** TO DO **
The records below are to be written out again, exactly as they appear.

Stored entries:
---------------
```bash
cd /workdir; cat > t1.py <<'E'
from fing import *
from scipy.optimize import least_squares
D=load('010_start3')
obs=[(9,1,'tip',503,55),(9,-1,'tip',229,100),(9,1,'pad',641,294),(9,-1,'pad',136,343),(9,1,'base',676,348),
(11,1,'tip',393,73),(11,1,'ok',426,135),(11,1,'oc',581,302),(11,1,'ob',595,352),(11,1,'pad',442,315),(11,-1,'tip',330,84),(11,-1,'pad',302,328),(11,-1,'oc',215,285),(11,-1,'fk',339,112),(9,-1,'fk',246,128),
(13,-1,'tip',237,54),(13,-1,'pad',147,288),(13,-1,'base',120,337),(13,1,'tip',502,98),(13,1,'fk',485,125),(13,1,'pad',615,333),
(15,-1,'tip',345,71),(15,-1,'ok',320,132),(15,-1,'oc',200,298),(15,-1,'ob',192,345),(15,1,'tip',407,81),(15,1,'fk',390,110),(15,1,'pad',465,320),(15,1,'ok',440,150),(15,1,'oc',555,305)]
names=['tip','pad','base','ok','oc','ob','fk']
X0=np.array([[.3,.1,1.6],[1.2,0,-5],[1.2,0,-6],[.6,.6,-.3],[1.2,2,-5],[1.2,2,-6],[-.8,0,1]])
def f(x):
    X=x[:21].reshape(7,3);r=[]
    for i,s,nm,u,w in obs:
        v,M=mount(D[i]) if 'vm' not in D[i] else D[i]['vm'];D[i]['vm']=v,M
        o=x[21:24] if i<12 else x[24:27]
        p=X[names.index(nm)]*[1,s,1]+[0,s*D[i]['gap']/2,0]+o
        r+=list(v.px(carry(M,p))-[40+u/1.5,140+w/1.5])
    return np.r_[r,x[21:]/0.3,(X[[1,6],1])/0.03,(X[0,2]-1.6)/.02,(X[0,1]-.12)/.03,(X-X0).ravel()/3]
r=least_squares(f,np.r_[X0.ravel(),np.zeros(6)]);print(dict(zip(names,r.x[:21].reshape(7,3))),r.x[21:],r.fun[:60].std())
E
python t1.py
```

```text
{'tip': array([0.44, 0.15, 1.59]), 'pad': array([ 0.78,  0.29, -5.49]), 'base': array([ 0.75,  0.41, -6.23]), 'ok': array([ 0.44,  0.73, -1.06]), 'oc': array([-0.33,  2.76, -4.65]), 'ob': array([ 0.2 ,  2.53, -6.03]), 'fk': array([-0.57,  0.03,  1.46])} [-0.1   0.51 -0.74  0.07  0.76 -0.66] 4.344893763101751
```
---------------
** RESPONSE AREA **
```bash
cd /workdir; cat > t1.py <<'E'
from fing import *
from scipy.optimize import least_squares
D=load('010_start3')
obs=[(9,1,'tip',503,55),(9,-1,'tip',229,100),(9,1,'pad',641,294),(9,-1,'pad',136,343),(9,1,'base',676,348),
(11,1,'tip',393,73),(11,1,'ok',426,135),(11,1,'oc',581,302),(11,1,'ob',595,352),(11,1,'pad',442,315),(11,-1,'tip',330,84),(11,-1,'pad',302,328),(11,-1,'oc',215,285),(11,-1,'fk',339,112),(9,-1,'fk',246,128),
(13,-1,'tip',237,54),(13,-1,'pad',147,288),(13,-1,'base',120,337),(13,1,'tip',502,98),(13,1,'fk',485,125),(13,1,'pad',615,333),
(15,-1,'tip',345,71),(15,-1,'ok',320,132),(15,-1,'oc',200,298),(15,-1,'ob',192,345),(15,1,'tip',407,81),(15,1,'fk',390,110),(15,1,'pad',465,320),(15,1,'ok',440,150),(15,1,'oc',555,305)]
names=['tip','pad','base','ok','oc','ob','fk']
X0=np.array([[.3,.1,1.6],[1.2,0,-5],[1.2,0,-6],[.6,.6,-.3],[1.2,2,-5],[1.2,2,-6],[-.8,0,1]])
def f(x):
    X=x[:21].reshape(7,3);r=[]
    for i,s,nm,u,w in obs:
        v,M=mount(D[i]) if 'vm' not in D[i] else D[i]['vm'];D[i]['vm']=v,M
        o=x[21:24] if i<12 else x[24:27]
        p=X[names.index(nm)]*[1,s,1]+[0,s*D[i]['gap']/2,0]+o
        r+=list(v.px(carry(M,p))-[40+u/1.5,140+w/1.5])
    return np.r_[r,x[21:]/0.3,(X[[1,6],1])/0.03,(X[0,2]-1.6)/.02,(X[0,1]-.12)/.03,(X-X0).ravel()/3]
r=least_squares(f,np.r_[X0.ravel(),np.zeros(6)]);print(dict(zip(names,r.x[:21].reshape(7,3))),r.x[21:],r.fun[:60].std())
E
python t1.py
```

```text
{'tip': array([0.44, 0.15, 1.59]), 'pad': array([ 0.78,  0.29, -5.49]), 'base': array([ 0.75,  0.41, -6.23]), 'ok': array([ 0.44,  0.73, -1.06]), 'oc': array([-0.33,  2.76, -4.65]), 'ob': array([ 0.2 ,  2.53, -6.03]), 'fk': array([-0.57,  0.03,  1.46])} [-0.1   0.51 -0.74  0.07  0.76 -0.66] 4.344893763101751
```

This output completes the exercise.